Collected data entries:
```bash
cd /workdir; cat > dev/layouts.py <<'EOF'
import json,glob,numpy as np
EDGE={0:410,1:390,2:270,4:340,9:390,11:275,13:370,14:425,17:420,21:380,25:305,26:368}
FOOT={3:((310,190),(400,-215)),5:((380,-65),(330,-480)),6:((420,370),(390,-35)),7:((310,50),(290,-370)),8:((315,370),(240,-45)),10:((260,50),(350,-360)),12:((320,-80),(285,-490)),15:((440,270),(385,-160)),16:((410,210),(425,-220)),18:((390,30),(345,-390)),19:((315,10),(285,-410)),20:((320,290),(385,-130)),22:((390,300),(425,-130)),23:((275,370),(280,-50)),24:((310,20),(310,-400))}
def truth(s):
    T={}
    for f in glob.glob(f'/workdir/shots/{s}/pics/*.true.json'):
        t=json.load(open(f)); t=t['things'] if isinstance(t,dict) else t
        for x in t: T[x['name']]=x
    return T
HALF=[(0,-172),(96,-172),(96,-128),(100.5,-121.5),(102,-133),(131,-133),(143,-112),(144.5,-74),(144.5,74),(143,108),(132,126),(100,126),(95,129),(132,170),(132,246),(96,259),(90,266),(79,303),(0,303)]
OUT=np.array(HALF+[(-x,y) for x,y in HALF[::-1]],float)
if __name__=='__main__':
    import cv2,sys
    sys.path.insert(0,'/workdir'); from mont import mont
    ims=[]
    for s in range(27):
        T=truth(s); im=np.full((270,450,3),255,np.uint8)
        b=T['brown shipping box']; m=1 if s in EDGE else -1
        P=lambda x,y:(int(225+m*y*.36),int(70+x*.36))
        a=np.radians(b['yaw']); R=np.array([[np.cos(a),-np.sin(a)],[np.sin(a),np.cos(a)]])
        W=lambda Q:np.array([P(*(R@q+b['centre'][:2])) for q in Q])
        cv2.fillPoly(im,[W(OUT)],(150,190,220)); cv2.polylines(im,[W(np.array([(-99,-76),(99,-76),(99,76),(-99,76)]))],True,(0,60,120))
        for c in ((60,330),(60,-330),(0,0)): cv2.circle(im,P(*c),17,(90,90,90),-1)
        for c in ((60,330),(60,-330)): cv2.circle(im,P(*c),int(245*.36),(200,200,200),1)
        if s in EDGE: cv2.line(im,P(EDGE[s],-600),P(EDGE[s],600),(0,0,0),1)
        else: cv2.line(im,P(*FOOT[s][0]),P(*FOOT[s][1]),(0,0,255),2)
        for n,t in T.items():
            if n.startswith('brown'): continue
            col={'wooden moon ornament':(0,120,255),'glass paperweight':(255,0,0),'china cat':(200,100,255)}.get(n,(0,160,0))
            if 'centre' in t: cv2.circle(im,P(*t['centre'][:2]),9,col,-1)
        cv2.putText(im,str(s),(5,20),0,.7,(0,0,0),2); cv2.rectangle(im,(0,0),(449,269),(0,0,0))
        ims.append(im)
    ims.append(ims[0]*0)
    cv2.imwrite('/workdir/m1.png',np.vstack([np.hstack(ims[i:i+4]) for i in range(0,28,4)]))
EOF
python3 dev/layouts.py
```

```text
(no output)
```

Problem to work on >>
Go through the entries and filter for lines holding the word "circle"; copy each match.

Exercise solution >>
        for c in ((60,330),(60,-330),(0,0)): cv2.circle(im,P(*c),17,(90,90,90),-1)
        for c in ((60,330),(60,-330)): cv2.circle(im,P(*c),int(245*.36),(200,200,200),1)
            if 'centre' in t: cv2.circle(im,P(*t['centre'][:2]),9,col,-1)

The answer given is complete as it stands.